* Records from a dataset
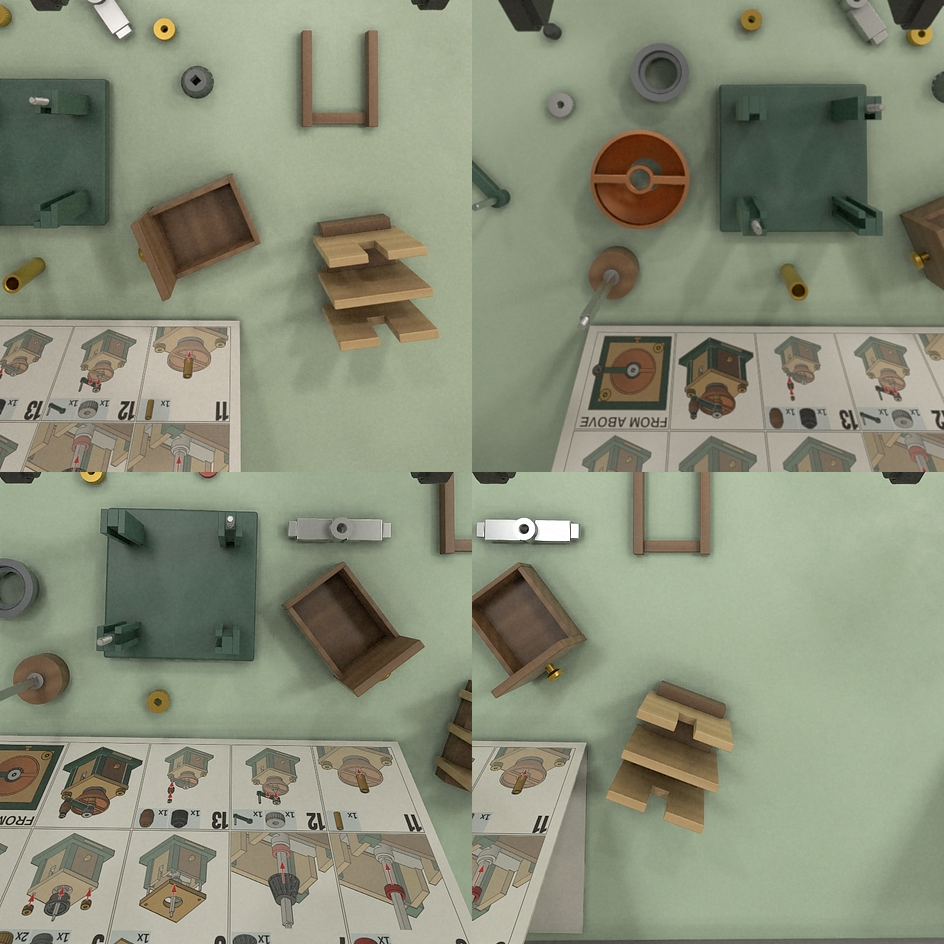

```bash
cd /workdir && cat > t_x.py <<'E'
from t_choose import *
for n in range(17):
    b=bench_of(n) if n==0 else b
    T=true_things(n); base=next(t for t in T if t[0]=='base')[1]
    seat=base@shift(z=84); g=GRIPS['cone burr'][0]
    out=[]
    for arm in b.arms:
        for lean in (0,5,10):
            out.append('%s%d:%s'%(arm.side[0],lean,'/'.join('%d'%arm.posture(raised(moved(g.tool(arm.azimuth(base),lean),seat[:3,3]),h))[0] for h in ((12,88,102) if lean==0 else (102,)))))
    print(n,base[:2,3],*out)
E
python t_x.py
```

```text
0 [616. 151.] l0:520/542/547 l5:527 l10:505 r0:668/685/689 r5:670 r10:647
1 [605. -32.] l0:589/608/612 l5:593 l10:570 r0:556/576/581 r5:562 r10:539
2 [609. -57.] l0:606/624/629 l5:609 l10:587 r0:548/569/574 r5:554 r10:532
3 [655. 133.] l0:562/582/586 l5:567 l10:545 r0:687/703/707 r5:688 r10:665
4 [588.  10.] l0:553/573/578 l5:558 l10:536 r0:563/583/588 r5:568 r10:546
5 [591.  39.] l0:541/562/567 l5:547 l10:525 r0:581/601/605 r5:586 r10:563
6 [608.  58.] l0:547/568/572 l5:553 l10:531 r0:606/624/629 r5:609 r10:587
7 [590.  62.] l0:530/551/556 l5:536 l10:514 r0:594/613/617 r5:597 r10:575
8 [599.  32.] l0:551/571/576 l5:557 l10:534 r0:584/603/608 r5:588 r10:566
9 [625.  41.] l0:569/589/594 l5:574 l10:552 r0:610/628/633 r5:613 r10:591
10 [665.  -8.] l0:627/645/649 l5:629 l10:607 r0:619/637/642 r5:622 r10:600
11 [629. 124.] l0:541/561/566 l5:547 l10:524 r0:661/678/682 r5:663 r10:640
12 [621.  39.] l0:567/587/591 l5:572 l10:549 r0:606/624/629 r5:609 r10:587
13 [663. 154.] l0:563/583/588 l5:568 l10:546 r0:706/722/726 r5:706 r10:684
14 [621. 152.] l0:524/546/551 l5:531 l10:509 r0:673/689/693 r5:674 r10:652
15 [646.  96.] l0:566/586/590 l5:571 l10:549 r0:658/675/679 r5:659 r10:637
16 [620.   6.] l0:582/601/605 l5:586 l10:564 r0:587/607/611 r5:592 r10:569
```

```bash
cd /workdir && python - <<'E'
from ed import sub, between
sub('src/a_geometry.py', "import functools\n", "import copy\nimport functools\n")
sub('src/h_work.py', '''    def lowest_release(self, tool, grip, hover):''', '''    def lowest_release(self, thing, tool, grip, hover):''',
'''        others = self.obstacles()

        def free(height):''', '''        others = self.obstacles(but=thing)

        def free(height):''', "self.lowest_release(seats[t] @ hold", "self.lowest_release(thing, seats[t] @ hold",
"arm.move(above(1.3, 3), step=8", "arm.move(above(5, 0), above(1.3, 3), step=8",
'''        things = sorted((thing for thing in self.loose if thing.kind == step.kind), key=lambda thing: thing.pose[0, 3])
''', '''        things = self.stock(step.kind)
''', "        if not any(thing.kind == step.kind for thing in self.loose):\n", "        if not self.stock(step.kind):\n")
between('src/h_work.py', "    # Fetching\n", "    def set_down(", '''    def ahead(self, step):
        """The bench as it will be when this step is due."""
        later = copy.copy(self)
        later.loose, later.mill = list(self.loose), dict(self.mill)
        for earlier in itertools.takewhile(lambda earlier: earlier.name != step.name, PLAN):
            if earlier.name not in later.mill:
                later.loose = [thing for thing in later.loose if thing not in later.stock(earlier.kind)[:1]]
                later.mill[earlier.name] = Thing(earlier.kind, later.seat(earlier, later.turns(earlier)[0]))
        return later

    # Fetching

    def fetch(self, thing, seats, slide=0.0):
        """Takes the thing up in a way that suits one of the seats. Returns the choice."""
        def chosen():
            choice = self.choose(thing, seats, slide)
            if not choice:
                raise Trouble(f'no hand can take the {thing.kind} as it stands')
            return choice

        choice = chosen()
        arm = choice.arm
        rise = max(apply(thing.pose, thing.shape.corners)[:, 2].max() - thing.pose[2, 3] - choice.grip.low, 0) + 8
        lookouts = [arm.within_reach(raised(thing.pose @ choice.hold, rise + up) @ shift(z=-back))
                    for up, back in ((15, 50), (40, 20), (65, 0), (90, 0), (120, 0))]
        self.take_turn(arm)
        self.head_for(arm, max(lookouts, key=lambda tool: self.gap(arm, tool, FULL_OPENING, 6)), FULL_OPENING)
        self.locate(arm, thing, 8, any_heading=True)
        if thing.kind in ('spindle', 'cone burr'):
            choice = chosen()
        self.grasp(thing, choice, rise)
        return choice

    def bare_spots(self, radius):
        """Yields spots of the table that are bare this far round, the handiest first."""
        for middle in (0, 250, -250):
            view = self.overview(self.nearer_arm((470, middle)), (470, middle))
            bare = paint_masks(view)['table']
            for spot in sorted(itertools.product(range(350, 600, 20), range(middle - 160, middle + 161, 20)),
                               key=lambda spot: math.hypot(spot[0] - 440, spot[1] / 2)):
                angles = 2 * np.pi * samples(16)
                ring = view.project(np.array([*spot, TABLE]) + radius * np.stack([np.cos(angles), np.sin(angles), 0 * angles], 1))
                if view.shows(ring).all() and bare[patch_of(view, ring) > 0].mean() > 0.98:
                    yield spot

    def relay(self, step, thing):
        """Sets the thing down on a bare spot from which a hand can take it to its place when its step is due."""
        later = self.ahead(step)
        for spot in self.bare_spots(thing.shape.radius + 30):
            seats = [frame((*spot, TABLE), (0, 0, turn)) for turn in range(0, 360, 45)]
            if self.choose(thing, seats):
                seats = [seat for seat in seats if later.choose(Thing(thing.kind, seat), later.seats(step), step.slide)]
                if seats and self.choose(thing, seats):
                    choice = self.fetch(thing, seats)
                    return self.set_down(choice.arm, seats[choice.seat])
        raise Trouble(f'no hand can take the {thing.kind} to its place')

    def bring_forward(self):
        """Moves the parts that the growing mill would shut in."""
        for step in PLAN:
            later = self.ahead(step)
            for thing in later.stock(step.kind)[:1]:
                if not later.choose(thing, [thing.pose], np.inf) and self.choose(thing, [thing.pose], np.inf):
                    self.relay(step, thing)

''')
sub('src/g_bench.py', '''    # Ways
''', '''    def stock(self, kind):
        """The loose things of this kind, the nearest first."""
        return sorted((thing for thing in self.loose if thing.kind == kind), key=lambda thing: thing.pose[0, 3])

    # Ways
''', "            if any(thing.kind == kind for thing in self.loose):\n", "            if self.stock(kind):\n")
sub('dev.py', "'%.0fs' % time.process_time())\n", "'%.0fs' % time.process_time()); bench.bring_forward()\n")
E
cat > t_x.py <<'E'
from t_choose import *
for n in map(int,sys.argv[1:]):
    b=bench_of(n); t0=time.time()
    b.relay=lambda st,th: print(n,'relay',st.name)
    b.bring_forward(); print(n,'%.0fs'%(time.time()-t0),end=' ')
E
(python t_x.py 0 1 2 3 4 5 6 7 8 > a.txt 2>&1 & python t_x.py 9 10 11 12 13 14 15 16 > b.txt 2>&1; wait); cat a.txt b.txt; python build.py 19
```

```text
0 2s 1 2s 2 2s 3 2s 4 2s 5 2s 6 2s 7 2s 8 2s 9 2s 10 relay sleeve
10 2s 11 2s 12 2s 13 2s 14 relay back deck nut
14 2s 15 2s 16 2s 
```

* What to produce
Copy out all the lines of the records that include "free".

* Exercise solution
        def free(height):''', '''        others = self.obstacles(but=thing)
        def free(height):''', "self.lowest_release(seats[t] @ hold", "self.lowest_release(thing, seats[t] @ hold",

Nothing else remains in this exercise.